Energy Storage | Global installations of energy storage will likely get a big boost thanks to sweeping climate legislation around the world, including in the US and the EU.
COP27 | This year’s UN climate summit in Sharm el-Sheikh is billed as the “implementation COP,” with host nation Egypt wanting to focus on the enactment of pledges and initiatives that arose from last year’s talks. COP27 won’t command the same fanfare as COP26, but it has a much harder task — making governments deliver on their commitments. BloombergNEF estimates the summit has a 43% chance of success, with a better outlook for areas like carbon market mechanisms than 2030 emission targets.
Solar | The solar supply chain will be able to support 1 terawatt of annual installations by 2025 or sooner, according to BloombergNEF.
Aviation | A UN body will aim to reduce greenhouse gas emissions from international aviation to net zero by 2050 and will use a new emissions limit for its flagship climate change program.
OFF THE SHELF
Taxonomies | Floods, droughts and food shortages are just some of the effects of climate change, as exploitation and corruption drive social injustice around the world. Governments tackling these issues are realizing that to solve them, they need to first define and measure them. Some are turning to so-called taxonomies that establish which economic practices and products are harmful to the planet and which aren’t. The idea is the price of goods and services must reflect the human and environmental cost of both production and disposal, which in turn would spur much-needed change. But designing a code is fiendishly difficult.
Double Materiality | Should a business or an investment fund care only about making money, or should it also worry about the environment, social justice and good governance? Can the two goals overlap? Do they already? These questions get at the heart of something called “double materiality.” While the concept has been built into new European regulations, it has yet to make significant inroads in the US — even as Wall Street behemoths like JPMorgan Chase & Co. embrace the idea. At issue is what information should be mandatory to report, and who decides?

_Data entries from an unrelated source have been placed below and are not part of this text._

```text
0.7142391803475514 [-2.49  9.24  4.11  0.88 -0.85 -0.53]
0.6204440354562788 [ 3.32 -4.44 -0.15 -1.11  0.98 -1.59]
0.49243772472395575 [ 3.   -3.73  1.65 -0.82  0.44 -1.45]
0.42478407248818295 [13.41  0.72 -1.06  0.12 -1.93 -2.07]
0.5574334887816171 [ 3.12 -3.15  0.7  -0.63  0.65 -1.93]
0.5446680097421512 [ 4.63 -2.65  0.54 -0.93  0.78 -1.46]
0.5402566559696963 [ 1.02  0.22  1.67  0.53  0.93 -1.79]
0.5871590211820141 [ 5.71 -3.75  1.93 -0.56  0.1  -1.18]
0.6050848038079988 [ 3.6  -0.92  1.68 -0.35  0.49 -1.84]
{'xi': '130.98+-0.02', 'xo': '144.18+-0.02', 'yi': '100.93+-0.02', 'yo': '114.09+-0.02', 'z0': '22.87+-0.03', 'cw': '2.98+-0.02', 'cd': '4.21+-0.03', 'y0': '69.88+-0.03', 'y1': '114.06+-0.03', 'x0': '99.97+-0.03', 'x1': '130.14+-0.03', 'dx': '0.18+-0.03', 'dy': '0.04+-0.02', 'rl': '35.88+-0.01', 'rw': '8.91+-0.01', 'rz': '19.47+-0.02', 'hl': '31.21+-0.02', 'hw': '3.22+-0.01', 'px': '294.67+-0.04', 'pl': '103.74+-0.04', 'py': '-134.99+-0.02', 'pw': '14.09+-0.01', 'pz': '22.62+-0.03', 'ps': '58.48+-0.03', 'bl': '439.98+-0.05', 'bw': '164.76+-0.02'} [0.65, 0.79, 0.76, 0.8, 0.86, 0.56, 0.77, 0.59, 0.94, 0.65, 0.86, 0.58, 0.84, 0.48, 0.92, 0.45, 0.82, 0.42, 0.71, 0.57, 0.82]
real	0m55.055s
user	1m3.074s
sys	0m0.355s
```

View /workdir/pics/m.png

ESG Loans | Virtue can bring rewards, as more companies are discovering when they reach out for a loan. Some banks offer borrowers discounts if they meet targets for cutting pollution, reducing food waste or even assisting job seekers. To give incentives teeth, there are penalties for missing goals. Global issuance of loans linked to borrowers’ ESG performance surged to almost $500 billion in 2021 from $4.9 billion in 2017 when the first such deal was created.
Circular Economy | Take, make, use, dispose. For decades, this has been the standard approach to production and consumption. Companies take raw materials and transform them into products, which are purchased by consumers, who ultimately toss them out, creating waste that ends up in landfills and oceans. Worried about climate change and environmental degradation, people are challenging the sustainability of this linear model and urging a so-called circular economy of take, make, use, reuse and reuse again and again.
ABC | You’ve probably heard of ESG, and may know it as a form of investing and finance that involves considering material financial risks from environmental factors, social issues and questions of corporate governance. If you’re like most people, you’re probably not clear on the difference between ESG and socially responsible investing, impact investing and similar, sometimes overlapping approaches — in part because ESG has come to mean different things to different people. That vagueness has helped fuel rapid growth in recent years. But accompanying those gains has been increased scrutiny from regulators cracking down on banks and investment firms making exaggerated claims.